- Text Size:
Information Sheets
Marking
Lasers are now an established and accepted method of marking and coding most materials and products and are a considered alternative solution to and replacement for traditional marking methods such as inkjet, labelling, hot stamp, embossing, dot peen etc.
Laser marking is typically achieved in one of three ways:
- ablation (where a layer of material is removed to reveal substrate and offer contrast)
- chemical change ( where focussed beam encourages a reaction and change of material state, for example CO2 laser will always produce a brown mark on PVC)
- engraving (where a mark is achieved by engraving the material and not necessarily offering a contrast)
There are generally two types of lasers used in today’s packaging and industrial marking applications – CO2 and Nd:YAG. In general CO2 laser at wavelength 10.6 microns will mark most materials except metal and Nd:YAG at wavelength 1.064 microns will mark all metals and is often more suited to marking some plastics and ceramics for example.
The wavelength of any laser dictates the resulting reaction when applied to any material or product, where CO2 at 10.6 microns and Nd:YAG at 1.064 microns are most common types there are other available wavelengths for specific applications. As an example CO2 laser sources and marking systems are also available at 9.3 microns and this type laser is more suited to marking of PET, where a standard CO2 laser at 10.6 microns offers a perfectly acceptable visible engraved mark, a CO2 laser at 9.3 microns offers a whitish mark and foams the surface so not only offers a more visible contrasting code but also reduces any chance of material penetration and production puncture. Similarly where most YAG applications are at 1.064 microns, aerospace cable is marked with a double frequency YAG system at wavelength 532 microns to avoid any surface damage to the cable.

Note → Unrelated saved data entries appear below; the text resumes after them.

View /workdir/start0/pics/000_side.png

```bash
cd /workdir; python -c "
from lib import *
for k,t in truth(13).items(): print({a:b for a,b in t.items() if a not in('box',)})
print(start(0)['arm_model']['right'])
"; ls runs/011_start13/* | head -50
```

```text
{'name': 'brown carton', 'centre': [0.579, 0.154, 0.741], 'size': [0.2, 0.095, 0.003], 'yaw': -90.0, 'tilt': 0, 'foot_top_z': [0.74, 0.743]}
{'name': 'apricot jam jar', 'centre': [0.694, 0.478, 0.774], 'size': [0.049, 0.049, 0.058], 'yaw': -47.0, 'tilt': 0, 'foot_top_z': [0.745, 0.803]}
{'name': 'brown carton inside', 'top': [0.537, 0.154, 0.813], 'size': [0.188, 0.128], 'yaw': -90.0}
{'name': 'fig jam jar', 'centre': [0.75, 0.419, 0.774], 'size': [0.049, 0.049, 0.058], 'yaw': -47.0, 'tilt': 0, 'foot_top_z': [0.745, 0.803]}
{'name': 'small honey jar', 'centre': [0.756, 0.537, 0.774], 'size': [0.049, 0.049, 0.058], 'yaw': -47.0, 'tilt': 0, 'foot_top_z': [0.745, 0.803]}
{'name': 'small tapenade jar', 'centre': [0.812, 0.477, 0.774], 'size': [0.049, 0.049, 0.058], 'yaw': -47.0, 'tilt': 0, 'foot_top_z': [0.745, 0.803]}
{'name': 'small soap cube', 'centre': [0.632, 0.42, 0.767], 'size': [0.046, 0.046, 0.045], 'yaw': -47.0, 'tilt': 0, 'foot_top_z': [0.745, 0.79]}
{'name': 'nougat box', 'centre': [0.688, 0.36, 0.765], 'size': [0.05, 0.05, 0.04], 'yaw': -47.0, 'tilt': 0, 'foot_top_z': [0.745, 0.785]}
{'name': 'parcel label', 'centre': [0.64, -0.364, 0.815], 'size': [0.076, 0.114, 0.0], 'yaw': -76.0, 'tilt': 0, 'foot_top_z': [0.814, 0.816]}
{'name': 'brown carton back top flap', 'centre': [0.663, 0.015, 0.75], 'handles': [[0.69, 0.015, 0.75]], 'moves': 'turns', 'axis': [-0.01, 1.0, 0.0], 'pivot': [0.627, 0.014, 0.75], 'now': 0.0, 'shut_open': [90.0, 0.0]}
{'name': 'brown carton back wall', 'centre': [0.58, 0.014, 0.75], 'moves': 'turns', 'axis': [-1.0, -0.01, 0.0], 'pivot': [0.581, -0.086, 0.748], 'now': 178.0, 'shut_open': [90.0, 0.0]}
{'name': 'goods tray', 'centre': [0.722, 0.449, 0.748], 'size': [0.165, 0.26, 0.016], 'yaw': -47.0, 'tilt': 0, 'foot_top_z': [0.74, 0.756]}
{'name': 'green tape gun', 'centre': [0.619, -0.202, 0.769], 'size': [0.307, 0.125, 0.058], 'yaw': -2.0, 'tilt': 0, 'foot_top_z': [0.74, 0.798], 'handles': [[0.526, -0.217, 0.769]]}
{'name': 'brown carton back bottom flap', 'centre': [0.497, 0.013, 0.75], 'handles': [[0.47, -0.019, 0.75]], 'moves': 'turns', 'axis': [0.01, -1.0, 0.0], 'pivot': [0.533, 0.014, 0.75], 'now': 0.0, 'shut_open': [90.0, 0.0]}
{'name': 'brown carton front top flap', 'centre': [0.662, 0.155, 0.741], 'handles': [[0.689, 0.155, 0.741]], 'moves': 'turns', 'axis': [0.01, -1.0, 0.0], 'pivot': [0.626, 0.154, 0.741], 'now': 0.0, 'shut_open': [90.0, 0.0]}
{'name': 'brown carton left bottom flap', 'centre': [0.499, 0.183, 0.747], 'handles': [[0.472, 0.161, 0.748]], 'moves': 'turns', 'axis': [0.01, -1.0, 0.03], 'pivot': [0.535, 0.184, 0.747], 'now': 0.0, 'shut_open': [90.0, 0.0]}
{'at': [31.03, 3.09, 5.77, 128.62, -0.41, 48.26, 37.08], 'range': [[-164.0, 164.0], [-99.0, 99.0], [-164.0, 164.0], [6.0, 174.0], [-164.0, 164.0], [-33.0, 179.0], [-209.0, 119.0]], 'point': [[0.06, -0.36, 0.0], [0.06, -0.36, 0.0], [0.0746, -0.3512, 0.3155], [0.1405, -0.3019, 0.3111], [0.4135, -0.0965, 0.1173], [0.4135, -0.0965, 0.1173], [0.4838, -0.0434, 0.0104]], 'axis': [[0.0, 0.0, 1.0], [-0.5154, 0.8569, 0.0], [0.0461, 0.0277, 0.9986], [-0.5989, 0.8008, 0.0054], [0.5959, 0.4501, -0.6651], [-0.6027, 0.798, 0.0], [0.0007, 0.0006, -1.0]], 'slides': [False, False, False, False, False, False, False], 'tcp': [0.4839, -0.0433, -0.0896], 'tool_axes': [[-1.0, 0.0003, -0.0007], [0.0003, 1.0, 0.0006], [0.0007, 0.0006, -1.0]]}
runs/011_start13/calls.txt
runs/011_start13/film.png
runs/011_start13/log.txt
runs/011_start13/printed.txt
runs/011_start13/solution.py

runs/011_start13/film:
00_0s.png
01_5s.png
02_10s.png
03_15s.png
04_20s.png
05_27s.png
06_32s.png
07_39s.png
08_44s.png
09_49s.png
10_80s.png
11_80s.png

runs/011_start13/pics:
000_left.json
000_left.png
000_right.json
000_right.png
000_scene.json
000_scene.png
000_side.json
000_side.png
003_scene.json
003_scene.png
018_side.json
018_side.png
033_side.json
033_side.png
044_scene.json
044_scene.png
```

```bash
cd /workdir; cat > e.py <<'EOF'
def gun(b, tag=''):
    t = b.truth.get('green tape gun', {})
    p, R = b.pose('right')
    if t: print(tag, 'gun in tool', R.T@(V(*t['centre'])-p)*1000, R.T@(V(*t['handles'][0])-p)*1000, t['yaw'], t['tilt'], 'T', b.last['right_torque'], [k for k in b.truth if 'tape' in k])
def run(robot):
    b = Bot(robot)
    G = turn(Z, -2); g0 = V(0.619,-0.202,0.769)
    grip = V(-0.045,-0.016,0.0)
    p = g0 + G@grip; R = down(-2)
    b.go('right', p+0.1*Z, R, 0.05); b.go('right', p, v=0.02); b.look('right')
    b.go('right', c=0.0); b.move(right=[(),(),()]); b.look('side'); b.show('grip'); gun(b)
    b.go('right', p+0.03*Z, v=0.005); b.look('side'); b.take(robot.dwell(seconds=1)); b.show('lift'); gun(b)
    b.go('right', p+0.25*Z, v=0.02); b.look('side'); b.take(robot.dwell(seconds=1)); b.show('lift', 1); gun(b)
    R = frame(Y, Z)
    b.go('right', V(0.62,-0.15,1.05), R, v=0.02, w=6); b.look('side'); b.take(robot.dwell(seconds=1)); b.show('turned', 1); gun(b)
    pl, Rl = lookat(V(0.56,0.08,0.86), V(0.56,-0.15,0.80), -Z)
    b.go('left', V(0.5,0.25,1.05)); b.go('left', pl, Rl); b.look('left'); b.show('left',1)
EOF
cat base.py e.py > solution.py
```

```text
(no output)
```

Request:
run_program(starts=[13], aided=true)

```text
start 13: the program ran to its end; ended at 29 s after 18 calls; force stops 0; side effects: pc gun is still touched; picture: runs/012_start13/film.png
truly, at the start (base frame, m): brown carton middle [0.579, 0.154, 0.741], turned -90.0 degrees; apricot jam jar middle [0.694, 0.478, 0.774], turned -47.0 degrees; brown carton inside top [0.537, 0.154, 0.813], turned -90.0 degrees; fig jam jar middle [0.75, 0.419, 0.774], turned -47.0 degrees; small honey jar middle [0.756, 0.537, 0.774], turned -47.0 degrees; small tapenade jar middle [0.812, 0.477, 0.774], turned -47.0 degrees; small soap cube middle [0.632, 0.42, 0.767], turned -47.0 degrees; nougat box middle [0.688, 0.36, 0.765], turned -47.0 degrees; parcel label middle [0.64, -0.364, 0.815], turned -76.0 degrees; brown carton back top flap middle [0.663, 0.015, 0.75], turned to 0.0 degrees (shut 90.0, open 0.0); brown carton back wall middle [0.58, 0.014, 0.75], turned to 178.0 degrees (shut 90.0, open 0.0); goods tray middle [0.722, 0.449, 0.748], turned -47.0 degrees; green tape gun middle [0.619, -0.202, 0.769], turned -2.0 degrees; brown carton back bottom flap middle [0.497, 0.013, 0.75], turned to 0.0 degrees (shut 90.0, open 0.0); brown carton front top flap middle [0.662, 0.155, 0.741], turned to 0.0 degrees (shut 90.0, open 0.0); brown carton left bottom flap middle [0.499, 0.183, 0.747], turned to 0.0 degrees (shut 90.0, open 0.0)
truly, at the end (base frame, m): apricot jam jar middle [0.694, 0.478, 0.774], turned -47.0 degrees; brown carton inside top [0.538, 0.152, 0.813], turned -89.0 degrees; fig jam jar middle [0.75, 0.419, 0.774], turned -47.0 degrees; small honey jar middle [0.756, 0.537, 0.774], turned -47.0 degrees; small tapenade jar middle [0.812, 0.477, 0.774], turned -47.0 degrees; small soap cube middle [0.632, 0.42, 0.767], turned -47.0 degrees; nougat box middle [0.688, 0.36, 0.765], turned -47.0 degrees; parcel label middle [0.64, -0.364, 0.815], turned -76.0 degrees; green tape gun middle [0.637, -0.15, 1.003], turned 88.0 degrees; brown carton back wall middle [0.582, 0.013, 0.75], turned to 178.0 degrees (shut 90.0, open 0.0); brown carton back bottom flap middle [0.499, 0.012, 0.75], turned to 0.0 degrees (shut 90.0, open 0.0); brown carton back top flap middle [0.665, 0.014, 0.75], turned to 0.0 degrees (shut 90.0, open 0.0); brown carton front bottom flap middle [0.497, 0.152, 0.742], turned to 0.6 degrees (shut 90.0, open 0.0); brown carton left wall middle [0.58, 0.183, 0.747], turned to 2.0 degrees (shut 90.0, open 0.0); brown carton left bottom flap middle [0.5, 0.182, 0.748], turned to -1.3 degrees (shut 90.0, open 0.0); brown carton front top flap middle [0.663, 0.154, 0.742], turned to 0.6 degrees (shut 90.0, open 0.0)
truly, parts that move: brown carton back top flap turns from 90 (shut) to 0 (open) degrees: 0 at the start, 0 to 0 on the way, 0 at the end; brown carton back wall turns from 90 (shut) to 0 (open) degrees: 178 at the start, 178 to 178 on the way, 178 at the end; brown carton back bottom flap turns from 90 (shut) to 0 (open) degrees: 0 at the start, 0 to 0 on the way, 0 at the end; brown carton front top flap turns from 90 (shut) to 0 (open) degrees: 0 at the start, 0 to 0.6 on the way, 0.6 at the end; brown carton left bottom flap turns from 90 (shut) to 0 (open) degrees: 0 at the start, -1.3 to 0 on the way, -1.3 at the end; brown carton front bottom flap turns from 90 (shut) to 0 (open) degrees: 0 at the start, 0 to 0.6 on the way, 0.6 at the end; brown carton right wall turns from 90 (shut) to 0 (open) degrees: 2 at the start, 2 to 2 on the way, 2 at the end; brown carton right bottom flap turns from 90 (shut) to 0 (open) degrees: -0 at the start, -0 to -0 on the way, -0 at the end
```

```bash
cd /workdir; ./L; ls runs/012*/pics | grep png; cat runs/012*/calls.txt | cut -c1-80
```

Although initial investment required for laser is normally higher than alternatives there are clear advantages and benefits when using laser that can offer a long term cost effective solution – for example CO2 laser types currently used in the packaging industry are non contact, consumable free and require minimal maintenance. The systems are extremely reliable and provide high quality results with minimal production down time.
CO2 lasers are available in three formats – TEA (transversely excited atmospheric) or more commonly know as mask lasers, dot matrix and vector. TEA lasers are now very rarely used except in very high speed applications or when product vibration will affect code quality and this type laser is a single discharge through a mask or stencil. Dot matrix lasers are now deemed to be obsolete technology as they offer no benefit or cost advantages over currently available and widely used vector or scanning lasers. Vector lasers are generally available in the 10, 15, 25, 30, 50 and 70 watt power ranges and with XY scanning offer high quality, high speed marking at an affordable price.
Vectors lasers with sealed CO2 tubes and therefore no consumables also offer as standard all alphanumeric characters, any font, barcodes, 2D matrix, graphics and logo marking potential and with standard available focus lens options can offer large area scanning – a clear advantage over other methods as only one laser is required to mark multi products.
Nd:YAG lasers are typically used for marking of any metal part or component although many other materials can be marked. Typically YAG lasers are an integral part of a process rather than an on-line coding system. Stand alone marking stations will not only have a YAG laser installed but with also handle and manipulate the product as required. Extremely high quality and intricate marking can be achieved with a YAG laser, as an example YAG lasers are used for hallmarking of precious metals.
As CO2 many types of YAG laser are currently available and power range is typically 10, 30, 50 and 100 watts for marking applications. As an example a 50 watt Diode pumped YAG laser would be used for high speed marking of product either stationary or moving where a 100 watt lamped pumped YAG laser could be used for either deep metal engraving or high speed on the fly applications.
Nd: YAG lasers are not generally used in the packaging industry due to cost and safety considerations. Where CO2 laser system pricing can be anywhere between £10,000 and £40,000 for an installed system and guarding requirements can be achieved by use of clear 8mm Makralon with interlocked access as typical machine guarding, YAG requires light tight enclosures for guarding purposes and typical investment for an installed system will be in excess of £25,000 and a full turnkey solution offering a 100 watt YAG system with 3D product manipulation etc in excess of £100,000.